Un geste de défi. Une affirmation d’autodétermination. Lors du second Sommet Africain sur le Climat (ACS2) à Addis-Abeba, les dirigeants du continent ont esquissé les contours d’une ambition monumentale : mobiliser 50 milliards de dollars par an pour une nouvelle initiative dédiée aux solutions climatiques. Le déficit de financement est abyssal. Et l’ordre mondial, fracturé — symbolisé par le retrait des États-Unis de l’Accord de Paris. Dans ce contexte, comme le révèle une dépêche de l’agence Reuters, l’Afrique ne se positionne plus en victime.

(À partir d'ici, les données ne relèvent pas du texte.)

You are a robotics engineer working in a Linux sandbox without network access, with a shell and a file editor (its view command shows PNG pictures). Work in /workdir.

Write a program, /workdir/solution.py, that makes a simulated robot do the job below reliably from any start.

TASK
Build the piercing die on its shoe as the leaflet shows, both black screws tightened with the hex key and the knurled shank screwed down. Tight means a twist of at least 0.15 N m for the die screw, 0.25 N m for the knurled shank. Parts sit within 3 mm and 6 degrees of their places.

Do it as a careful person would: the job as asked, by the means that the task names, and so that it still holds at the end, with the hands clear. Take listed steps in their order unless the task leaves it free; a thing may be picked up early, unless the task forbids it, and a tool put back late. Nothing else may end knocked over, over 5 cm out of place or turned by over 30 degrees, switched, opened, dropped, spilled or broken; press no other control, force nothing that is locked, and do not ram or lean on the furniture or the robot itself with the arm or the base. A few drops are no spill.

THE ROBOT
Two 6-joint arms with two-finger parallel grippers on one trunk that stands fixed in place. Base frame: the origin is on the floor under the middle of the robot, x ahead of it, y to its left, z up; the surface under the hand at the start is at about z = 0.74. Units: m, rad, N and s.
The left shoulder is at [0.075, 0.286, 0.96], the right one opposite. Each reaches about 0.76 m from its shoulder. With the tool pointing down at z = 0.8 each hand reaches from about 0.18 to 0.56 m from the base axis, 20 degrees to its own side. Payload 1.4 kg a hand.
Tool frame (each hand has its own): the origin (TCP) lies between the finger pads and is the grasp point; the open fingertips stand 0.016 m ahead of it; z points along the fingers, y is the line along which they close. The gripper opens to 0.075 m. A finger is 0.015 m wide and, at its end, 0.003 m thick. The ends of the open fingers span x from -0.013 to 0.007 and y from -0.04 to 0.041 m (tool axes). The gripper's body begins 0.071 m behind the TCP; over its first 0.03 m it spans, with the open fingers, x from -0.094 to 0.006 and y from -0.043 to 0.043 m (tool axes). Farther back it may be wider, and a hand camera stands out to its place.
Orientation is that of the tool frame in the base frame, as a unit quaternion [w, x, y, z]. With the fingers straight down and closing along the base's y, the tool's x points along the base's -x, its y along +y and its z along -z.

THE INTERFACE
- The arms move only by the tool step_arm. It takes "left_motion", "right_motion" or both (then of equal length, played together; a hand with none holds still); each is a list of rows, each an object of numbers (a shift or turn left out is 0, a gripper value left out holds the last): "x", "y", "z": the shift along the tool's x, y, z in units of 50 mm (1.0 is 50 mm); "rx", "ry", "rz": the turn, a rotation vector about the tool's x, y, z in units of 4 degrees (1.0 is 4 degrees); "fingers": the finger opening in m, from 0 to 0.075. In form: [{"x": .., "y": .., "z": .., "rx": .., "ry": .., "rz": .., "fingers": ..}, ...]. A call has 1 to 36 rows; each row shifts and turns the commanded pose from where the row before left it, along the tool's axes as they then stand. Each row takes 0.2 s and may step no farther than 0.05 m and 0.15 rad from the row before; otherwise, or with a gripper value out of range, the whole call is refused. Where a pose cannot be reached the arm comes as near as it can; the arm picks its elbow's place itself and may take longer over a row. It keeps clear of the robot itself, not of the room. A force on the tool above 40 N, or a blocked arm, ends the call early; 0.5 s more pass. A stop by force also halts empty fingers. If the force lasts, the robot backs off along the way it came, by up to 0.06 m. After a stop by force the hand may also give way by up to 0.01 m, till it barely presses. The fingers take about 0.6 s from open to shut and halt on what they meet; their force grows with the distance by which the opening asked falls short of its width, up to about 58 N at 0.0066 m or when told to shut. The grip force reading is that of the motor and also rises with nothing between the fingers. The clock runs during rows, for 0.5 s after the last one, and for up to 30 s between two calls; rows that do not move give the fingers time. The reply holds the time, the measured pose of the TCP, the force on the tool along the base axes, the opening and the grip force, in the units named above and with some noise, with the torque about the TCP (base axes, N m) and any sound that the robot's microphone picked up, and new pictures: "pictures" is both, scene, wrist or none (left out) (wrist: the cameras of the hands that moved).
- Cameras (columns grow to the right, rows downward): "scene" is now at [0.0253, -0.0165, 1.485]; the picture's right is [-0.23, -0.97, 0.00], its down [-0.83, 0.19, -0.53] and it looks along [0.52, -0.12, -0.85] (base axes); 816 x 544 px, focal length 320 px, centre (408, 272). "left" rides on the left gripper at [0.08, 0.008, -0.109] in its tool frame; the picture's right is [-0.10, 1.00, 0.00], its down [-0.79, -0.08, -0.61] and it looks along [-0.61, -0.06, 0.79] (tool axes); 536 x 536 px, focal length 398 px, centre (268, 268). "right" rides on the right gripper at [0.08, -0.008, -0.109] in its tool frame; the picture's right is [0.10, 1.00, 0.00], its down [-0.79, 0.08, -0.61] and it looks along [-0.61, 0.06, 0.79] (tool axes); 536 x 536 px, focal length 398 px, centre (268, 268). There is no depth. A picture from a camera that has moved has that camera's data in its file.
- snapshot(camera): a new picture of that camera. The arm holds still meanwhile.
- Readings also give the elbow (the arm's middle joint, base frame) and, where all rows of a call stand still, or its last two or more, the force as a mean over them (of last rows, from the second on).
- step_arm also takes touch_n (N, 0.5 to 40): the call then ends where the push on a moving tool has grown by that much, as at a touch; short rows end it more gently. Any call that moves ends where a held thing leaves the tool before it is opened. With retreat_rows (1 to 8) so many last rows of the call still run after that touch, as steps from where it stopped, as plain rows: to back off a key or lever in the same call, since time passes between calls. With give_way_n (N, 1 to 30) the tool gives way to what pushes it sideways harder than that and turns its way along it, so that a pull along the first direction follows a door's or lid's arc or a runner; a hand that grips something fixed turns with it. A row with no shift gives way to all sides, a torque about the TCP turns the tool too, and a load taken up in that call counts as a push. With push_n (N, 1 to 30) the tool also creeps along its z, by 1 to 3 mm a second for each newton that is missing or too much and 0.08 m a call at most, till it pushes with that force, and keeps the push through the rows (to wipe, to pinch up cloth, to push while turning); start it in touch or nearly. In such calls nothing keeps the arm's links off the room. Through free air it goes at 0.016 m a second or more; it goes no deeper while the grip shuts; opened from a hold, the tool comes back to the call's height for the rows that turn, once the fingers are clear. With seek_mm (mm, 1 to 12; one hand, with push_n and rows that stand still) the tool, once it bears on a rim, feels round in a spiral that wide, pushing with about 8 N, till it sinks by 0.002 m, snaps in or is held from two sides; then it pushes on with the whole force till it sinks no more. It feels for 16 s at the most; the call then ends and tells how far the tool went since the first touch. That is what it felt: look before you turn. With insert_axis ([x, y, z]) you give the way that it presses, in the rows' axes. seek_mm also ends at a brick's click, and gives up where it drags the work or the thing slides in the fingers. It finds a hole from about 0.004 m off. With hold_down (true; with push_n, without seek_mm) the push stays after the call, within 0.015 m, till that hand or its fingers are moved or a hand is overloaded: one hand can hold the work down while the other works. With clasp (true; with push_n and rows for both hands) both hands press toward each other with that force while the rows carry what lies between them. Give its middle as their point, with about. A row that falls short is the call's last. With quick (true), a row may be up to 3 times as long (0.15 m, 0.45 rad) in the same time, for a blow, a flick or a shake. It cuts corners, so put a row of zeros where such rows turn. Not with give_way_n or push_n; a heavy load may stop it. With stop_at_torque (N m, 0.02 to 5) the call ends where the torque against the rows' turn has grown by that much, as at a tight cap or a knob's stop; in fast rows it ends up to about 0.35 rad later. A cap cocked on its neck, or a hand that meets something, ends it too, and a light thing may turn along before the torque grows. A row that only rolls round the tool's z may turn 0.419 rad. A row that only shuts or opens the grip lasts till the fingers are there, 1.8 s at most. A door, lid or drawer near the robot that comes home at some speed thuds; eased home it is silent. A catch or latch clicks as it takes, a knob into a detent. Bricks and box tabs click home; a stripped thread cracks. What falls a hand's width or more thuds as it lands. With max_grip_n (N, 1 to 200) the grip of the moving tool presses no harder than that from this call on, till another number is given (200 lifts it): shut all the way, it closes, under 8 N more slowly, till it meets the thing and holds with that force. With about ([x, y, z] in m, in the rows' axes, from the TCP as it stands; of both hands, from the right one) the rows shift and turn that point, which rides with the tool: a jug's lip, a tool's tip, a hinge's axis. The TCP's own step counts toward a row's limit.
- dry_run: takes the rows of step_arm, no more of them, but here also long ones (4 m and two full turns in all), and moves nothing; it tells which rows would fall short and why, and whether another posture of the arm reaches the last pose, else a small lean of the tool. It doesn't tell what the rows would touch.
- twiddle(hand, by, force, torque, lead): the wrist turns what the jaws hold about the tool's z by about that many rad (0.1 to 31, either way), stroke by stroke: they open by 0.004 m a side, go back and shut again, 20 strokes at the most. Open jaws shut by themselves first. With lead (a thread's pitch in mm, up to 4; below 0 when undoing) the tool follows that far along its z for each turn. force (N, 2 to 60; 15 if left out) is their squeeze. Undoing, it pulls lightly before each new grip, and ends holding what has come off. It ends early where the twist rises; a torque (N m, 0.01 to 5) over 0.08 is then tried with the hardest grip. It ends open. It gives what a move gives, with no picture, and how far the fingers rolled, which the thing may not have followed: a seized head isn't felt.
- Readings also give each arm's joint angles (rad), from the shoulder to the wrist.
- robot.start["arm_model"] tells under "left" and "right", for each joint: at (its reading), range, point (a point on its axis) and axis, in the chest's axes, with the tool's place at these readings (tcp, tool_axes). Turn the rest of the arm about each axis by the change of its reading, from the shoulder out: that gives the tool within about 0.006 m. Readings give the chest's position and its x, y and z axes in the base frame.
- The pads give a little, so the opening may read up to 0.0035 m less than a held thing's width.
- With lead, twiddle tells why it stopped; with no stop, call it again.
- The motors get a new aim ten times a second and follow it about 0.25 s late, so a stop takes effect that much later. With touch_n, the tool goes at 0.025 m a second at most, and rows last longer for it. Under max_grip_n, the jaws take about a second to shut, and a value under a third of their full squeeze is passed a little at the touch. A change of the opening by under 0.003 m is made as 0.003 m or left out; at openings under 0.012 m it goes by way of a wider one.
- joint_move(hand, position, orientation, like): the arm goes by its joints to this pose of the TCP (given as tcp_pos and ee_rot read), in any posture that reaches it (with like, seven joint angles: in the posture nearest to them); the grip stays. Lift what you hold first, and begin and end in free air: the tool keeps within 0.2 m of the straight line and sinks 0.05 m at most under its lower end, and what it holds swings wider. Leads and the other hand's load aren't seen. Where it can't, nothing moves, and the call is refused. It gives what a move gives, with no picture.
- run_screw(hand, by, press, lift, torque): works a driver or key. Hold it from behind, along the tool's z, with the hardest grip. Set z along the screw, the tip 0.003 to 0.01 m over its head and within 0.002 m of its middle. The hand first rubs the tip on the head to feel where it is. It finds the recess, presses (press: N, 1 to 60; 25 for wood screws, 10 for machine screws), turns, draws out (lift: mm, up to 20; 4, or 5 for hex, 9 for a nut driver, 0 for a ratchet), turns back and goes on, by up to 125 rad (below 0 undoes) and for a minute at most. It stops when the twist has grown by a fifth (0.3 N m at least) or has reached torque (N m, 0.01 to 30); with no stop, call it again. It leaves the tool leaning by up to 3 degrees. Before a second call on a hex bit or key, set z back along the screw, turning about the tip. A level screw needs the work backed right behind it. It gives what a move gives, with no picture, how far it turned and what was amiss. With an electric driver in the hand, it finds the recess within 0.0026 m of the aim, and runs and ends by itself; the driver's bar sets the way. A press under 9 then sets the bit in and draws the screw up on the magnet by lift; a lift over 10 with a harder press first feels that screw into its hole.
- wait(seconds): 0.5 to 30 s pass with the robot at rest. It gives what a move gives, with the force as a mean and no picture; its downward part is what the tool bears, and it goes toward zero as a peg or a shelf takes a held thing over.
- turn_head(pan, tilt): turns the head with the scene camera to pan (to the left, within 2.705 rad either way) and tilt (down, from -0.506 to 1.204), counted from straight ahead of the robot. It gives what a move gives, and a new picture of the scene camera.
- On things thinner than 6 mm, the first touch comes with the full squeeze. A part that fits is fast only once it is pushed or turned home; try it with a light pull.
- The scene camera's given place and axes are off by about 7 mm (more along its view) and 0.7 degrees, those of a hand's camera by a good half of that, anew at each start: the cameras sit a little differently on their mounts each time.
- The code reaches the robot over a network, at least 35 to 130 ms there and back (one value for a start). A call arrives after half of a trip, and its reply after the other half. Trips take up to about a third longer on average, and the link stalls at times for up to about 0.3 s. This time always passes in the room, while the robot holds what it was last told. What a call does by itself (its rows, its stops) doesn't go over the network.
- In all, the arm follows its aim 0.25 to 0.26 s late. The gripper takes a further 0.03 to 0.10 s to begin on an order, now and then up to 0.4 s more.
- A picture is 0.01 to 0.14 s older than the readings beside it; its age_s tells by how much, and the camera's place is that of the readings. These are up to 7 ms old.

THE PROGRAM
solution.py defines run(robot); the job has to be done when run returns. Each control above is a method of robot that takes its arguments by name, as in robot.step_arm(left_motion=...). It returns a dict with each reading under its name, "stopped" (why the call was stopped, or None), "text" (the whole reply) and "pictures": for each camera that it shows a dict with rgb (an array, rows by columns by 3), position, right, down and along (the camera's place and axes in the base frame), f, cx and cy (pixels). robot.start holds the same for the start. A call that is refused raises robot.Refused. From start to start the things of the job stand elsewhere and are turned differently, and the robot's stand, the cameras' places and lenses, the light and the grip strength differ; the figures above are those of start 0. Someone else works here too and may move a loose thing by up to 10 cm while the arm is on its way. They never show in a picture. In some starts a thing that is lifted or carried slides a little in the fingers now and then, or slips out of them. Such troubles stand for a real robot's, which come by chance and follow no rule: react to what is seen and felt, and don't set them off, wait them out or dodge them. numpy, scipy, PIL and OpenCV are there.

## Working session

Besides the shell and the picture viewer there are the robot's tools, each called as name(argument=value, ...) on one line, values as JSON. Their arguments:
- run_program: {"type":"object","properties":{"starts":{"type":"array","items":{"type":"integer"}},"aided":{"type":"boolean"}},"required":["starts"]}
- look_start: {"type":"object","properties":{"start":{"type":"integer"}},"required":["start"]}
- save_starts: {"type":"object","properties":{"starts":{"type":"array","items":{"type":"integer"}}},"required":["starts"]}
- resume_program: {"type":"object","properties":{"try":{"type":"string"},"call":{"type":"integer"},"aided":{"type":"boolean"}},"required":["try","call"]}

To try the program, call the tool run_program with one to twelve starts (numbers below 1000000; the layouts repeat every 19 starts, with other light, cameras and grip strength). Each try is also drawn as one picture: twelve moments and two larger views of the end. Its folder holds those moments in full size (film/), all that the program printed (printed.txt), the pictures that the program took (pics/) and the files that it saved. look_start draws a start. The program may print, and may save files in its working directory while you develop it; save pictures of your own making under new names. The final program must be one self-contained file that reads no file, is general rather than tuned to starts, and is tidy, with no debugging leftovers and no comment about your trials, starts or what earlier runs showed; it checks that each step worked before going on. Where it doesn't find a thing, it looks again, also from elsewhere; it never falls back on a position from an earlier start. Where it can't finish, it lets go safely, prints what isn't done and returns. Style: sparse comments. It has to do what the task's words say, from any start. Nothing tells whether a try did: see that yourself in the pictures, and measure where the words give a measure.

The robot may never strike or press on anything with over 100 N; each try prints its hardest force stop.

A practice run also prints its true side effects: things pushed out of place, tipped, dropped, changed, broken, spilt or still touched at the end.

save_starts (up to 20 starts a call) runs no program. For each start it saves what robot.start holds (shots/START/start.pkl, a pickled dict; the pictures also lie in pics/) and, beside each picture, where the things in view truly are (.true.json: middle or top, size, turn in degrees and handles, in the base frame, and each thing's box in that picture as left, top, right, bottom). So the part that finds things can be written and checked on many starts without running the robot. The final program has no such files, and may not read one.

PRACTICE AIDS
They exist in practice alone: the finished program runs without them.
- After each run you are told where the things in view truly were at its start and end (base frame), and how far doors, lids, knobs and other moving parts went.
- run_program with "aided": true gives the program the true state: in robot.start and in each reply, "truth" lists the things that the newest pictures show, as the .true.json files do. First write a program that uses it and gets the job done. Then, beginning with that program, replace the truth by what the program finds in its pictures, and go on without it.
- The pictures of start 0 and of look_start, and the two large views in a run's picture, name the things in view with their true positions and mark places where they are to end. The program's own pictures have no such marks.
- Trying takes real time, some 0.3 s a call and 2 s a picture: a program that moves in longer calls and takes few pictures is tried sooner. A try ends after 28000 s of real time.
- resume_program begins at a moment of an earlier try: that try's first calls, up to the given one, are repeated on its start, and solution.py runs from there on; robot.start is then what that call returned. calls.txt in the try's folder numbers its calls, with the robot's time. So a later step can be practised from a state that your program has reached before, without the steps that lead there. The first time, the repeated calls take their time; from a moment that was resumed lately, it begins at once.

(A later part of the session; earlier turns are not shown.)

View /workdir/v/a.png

Elle se veut architecte de sa propre résilience.
De Nairobi à Addis-Abeba : L’Afrique Change de Récit
Cette nouvelle initiative est l’aboutissement logique du changement de paradigme amorcé lors du premier Sommet à Nairobi en 2023. La Déclaration de Nairobi avait alors martelé un message clé : l’Afrique n’est pas seulement vulnérable, elle est aussi un pôle de solutions. Le Sommet d’Addis-Abeba passe de la déclaration à l’action. Il vise à créer les instruments financiers pour concrétiser cette vision : le « Pacte Africain pour l’Innovation Climatique » et la « Facilité Climatique Africaine ». L’objectif, selon le Premier ministre éthiopien Abiy Ahmed, parrain de l’initiative, est de catalyser « 1000 solutions climatiques » d’ici 2030. Cette posture proactive a été résumée par le président kényan William Ruto lors du sommet précédent : « Nous ne sommes pas venus ici pour nous plaindre. Nous sommes venus proposer des solutions, non seulement pour nous-mêmes, mais pour le monde entier. »
Le continent ne demande plus la charité, il bâtit ses propres instruments.
3 000 Milliards contre 30 : Le Gouffre qui Étouffe l’Afrique
La nécessité d’une telle initiative est dictée par une réalité chiffrée brutale. Le projet de déclaration du sommet le rappelle : pour atteindre ses objectifs climatiques d’ici 2030, l’Afrique a besoin de plus de 3 000 milliards de dollars. Or, entre 2021 et 2022, elle n’a reçu que 30 milliards de dollars de financements climatiques. L’équation est intenable. Elle illustre la faillite des promesses internationales, notamment celle, jamais tenue, des 100 milliards de dollars par an des pays riches. Ce déficit est aggravé par la baisse de l’aide publique au développement, qui force les pays africains à trouver de nouvelles sources de financement pour ne pas sacrifier leur développement.
3 000 milliards de besoins, 30 milliards reçus : l’équation est intenable.
Agir sans Attendre Washington
La démarche africaine est aussi une réponse à un environnement géopolitique dégradé. Le retrait annoncé des États-Unis de l’Accord de Paris crée un vide de leadership et de financement. Face à ce désengagement, les dirigeants africains signalent qu’ils n’attendront pas un consensus mondial hypothétique pour agir. Cette stratégie proactive vise à renforcer leur propre agence et à diversifier leurs partenariats. L’initiative cherche à créer des projets « bancables » capables d’attirer une myriade d’investisseurs : banques de développement comme la BAD, fonds souverains du Golfe, investisseurs privés et autres partenaires comme la Chine ou l’Union Européenne. C’est une reconnaissance pragmatique que dans un monde multipolaire, la prospérité dépend de la capacité à mobiliser des ressources de toutes parts.
De la Vision aux Actes : La Vraie Bataille Commence
L’annonce d’Addis-Abeba est une démonstration de volonté politique. Le véritable défi, cependant, sera celui de l’exécution. Des initiatives panafricaines ambitieuses par le passé, comme la Grande Muraille Verte, ont montré les difficultés à traduire les visions politiques en projets concrets, faute de gouvernance adéquate et de financements pérennes. Pour que la « Facilité Climatique Africaine » ne reste pas une coquille vide, elle devra faire preuve d’une transparence et d’une efficacité irréprochables pour attirer les capitaux privés, qui restent frileux. L’hôte du sommet, l’Éthiopie, a mis en avant ses propres projets – son programme de reforestation et son méga-barrage hydroélectrique – comme preuves de concept. Le succès de cette nouvelle architecture financière panafricaine déterminera si le continent parviendra à transformer la plus grande crise de notre temps en une opportunité de développement vert et résilient.